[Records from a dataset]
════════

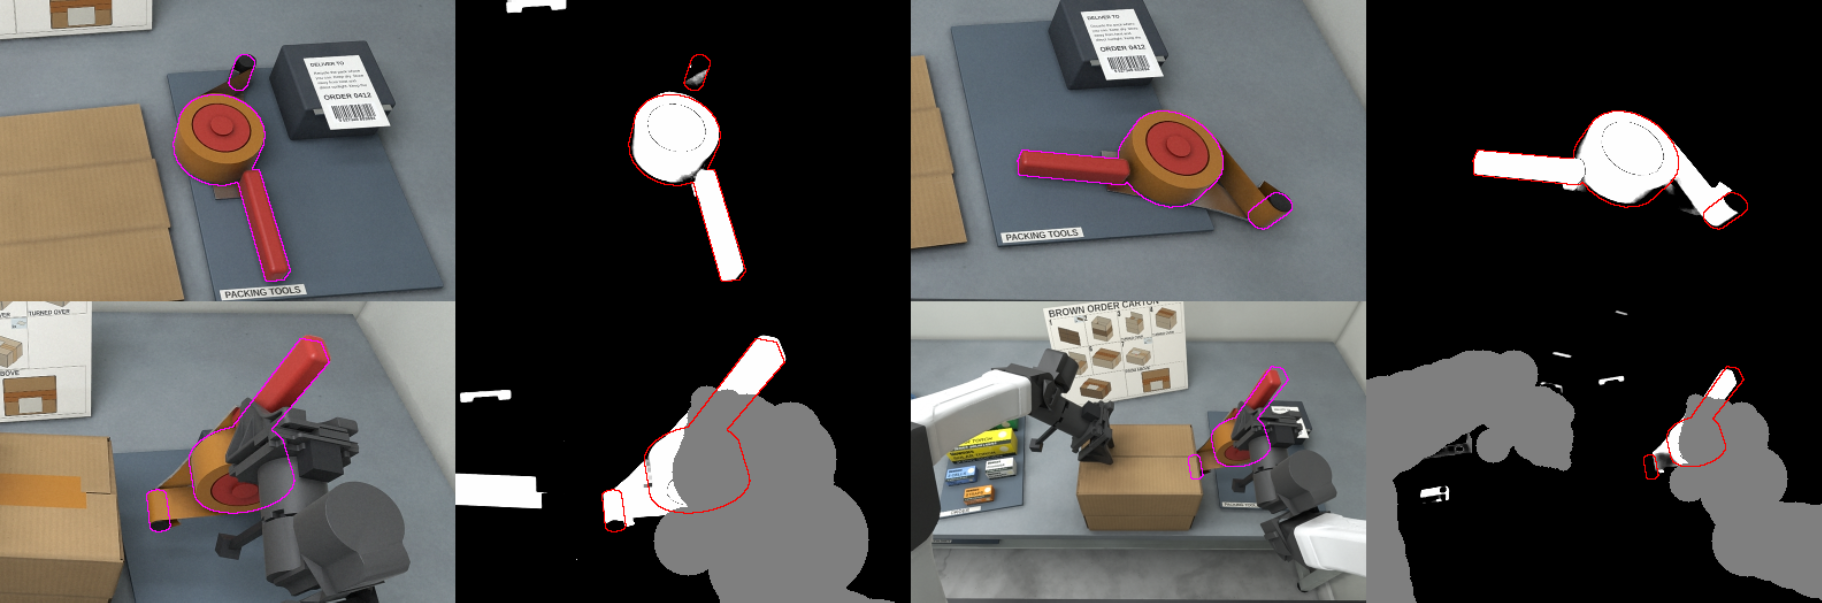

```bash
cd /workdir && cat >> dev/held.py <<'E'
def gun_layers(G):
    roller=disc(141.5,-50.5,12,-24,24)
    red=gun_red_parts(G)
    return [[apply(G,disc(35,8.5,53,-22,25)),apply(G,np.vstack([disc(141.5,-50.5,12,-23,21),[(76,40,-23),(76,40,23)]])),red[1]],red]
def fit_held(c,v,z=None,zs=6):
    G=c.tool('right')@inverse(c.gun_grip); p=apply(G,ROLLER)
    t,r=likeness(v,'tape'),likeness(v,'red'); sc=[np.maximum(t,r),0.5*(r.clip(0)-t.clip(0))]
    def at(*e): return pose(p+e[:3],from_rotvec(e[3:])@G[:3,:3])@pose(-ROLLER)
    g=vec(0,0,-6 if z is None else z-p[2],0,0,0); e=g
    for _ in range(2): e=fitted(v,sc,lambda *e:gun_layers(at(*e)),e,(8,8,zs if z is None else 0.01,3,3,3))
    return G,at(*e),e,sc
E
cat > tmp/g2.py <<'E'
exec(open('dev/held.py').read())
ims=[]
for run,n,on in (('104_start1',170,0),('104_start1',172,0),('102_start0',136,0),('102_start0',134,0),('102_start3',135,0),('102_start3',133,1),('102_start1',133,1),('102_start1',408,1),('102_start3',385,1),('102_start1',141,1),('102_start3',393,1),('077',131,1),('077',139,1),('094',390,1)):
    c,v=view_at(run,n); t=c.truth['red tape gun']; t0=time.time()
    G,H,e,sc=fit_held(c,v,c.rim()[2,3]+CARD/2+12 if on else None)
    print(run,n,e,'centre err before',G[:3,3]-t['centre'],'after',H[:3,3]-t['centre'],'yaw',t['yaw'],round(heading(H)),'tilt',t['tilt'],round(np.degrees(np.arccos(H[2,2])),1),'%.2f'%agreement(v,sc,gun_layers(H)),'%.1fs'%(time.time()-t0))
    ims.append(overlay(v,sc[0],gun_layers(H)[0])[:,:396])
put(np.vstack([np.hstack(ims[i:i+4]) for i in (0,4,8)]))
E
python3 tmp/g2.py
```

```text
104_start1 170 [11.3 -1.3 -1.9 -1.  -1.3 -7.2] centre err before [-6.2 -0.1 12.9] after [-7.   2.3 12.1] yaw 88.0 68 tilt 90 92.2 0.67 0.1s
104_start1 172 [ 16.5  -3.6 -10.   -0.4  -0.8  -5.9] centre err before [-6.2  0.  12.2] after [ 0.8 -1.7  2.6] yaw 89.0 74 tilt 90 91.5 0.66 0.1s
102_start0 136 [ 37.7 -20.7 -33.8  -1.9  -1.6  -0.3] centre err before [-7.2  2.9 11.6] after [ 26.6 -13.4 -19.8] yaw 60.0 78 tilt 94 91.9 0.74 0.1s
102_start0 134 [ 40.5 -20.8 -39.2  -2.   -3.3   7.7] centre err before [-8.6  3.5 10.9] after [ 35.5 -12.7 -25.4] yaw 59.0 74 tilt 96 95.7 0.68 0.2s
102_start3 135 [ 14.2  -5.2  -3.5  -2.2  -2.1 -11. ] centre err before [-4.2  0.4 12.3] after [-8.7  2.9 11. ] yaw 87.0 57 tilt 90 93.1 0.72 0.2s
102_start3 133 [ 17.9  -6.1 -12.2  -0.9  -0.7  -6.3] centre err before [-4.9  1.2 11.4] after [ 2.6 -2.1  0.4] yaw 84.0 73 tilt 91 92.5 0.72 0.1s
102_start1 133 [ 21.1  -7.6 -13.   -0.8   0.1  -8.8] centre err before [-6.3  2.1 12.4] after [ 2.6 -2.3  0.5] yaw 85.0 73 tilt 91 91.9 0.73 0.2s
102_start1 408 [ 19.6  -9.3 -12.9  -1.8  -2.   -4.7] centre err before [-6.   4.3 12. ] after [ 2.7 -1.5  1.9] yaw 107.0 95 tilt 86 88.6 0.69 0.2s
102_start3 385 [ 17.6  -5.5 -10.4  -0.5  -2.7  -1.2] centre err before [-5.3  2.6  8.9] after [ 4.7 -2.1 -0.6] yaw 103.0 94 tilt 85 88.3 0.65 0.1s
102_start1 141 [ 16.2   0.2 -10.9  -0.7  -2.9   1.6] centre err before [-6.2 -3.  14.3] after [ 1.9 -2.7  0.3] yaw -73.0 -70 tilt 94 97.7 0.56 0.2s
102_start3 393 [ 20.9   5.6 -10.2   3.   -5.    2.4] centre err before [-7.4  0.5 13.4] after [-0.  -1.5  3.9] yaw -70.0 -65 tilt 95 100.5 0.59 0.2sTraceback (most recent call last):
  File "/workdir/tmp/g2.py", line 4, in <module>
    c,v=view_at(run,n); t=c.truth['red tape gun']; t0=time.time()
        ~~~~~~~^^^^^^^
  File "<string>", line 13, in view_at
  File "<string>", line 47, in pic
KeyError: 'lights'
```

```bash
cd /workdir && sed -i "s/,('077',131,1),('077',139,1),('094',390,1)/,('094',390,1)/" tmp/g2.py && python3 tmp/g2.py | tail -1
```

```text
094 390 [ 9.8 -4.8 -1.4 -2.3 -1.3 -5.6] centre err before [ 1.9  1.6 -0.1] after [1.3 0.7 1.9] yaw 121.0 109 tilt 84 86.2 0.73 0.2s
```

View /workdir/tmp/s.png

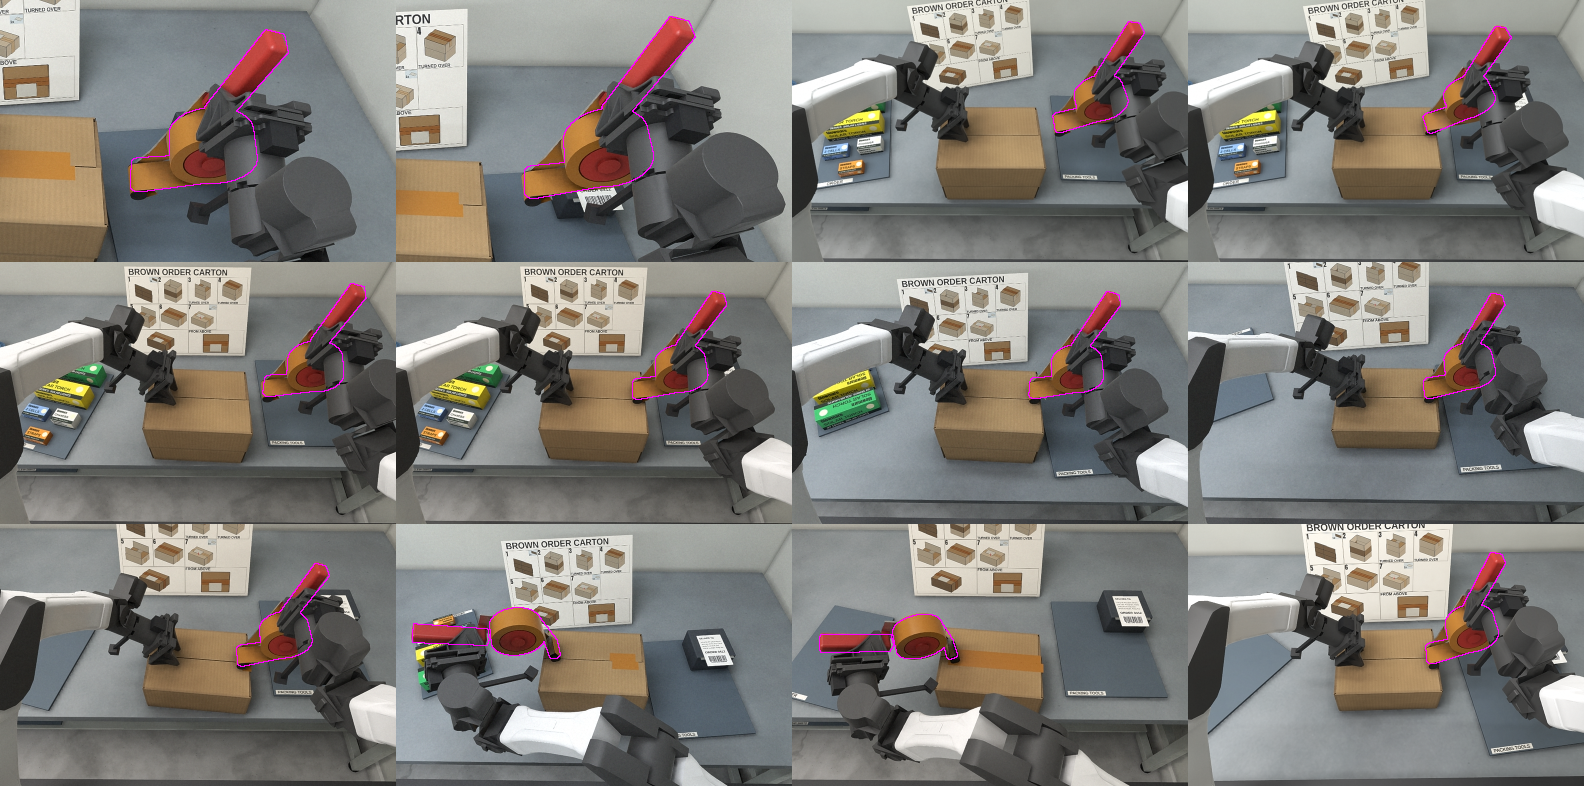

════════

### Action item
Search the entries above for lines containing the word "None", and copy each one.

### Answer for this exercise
def fit_held(c,v,z=None,zs=6):
    g=vec(0,0,-6 if z is None else z-p[2],0,0,0); e=g
    for _ in range(2): e=fitted(v,sc,lambda *e:gun_layers(at(*e)),e,(8,8,zs if z is None else 0.01,3,3,3))
    G,H,e,sc=fit_held(c,v,c.rim()[2,3]+CARD/2+12 if on else None)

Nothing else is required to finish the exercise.